Contracting Quantifiers with ‘Of’

Some examples of this are: a little, a lot, many, some, a few

Read more about the types of quantifiers:

When describing an amount (or quantity) of something, some of these words are followed by “of.” 

  • a lot of cake; some of the cake; a bit of cake

Keep in mind, this is not all the time. Many quantifiers and some of their uses don’t have an “of” after them. 

  • some cake; a few cakes; many cakes

*“Some cake” and “some of the cake” can mean the same thing. Although, usually “some of the cake” sounds more specific (a piece of a specific cake) while “some cake” sounds more general (a piece of any cake)

When there is an “of” behind those quantifiers that need it, some speakers have a habit of combining the quantifier word with “of.” In this way, it forms a contraction. 

  • There’s a lotta cake left in the fridge. (a lot of)
  • Do you want to take home somma this cake? (some of)
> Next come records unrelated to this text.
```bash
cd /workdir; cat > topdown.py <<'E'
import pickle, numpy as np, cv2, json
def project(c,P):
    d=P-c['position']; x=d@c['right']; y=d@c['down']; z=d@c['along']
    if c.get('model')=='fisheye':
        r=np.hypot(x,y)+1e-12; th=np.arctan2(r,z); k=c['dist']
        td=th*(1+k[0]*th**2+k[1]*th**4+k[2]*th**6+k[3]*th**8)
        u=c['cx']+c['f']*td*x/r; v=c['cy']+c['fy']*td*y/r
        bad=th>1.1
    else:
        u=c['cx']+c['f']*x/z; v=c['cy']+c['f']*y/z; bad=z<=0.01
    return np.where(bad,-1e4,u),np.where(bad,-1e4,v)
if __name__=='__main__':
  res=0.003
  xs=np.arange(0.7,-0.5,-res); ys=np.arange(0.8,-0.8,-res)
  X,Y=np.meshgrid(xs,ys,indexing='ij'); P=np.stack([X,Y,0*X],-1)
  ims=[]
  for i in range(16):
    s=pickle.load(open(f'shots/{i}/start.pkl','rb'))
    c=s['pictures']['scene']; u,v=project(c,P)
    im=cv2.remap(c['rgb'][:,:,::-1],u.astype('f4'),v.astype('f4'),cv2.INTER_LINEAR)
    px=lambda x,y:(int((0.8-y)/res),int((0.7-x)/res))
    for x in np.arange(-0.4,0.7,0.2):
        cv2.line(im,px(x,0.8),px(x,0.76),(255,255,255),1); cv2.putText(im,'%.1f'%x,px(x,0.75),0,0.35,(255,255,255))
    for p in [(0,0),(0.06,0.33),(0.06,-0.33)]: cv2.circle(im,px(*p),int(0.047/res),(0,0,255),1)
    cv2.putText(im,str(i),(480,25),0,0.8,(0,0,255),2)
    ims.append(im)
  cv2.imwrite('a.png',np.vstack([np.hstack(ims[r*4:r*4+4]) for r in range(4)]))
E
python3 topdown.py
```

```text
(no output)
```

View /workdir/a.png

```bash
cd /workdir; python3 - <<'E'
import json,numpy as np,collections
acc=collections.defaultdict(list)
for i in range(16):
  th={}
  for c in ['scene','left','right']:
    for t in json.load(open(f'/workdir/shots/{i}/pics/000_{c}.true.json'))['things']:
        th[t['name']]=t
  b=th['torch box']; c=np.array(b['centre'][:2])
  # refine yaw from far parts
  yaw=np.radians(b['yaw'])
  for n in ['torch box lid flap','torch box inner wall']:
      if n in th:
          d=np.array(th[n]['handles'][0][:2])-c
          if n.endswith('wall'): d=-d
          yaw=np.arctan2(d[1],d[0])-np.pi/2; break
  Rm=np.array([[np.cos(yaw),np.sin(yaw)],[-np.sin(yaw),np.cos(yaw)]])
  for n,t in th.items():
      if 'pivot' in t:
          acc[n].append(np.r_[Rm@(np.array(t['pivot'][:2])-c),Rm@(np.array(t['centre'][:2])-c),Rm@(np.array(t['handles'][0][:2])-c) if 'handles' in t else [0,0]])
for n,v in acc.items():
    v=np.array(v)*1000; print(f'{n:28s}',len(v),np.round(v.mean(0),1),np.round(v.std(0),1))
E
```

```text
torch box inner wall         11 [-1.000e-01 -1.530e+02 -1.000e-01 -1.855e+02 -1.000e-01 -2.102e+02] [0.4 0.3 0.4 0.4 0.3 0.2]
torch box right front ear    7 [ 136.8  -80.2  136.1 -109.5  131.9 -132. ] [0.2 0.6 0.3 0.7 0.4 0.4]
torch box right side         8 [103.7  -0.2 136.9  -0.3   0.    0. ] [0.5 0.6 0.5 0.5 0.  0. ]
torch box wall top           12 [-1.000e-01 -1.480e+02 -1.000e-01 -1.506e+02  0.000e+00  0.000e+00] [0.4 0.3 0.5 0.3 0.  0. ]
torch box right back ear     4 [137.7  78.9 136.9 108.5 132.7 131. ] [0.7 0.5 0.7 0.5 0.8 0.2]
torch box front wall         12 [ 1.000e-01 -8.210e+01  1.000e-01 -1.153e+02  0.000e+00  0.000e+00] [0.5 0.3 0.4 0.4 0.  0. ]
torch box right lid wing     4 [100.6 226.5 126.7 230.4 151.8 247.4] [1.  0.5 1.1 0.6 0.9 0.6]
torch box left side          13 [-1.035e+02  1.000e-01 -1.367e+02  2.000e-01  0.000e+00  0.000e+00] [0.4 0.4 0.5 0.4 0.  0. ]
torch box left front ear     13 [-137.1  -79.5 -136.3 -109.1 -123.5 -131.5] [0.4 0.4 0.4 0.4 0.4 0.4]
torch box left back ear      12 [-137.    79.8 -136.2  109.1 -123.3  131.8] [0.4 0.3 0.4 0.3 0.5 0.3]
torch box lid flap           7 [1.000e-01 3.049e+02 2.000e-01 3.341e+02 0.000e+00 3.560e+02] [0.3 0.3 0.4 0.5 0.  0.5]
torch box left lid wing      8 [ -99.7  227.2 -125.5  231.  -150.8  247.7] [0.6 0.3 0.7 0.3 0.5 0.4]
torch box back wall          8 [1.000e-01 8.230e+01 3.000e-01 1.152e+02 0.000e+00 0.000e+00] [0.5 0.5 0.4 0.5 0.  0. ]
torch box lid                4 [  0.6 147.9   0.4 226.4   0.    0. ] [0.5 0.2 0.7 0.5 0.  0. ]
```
This is more common in speech and when people are talking quickly. This habit is not a rule though, and these words are almost never spelled in the contracted way except in very informal text. It is also not universal and not everyone has this habit. Still, it is fairly common and a good thing to be aware of, say, when you talk with native speakers or watch TV. 

This plays into the larger trend of changing short words with the “shwa” sound (uh, like ‘of’, ‘to’, ‘the’) and just contracting them with a bigger word.

The most popular one of these you’ll notice in day-to-day speech will most likely be kinda. As a quantifier, it has about the same meaning as “somewhat” or “a little bit.”


Examples

Here are some other common instances of contracting quantifiers with “of.”

a bunch of

  • They’re a buncha sore losers. (They’re a bunch of sore losers.)

some of

  • Do you want somma my fries? (Do you want some of my fries?)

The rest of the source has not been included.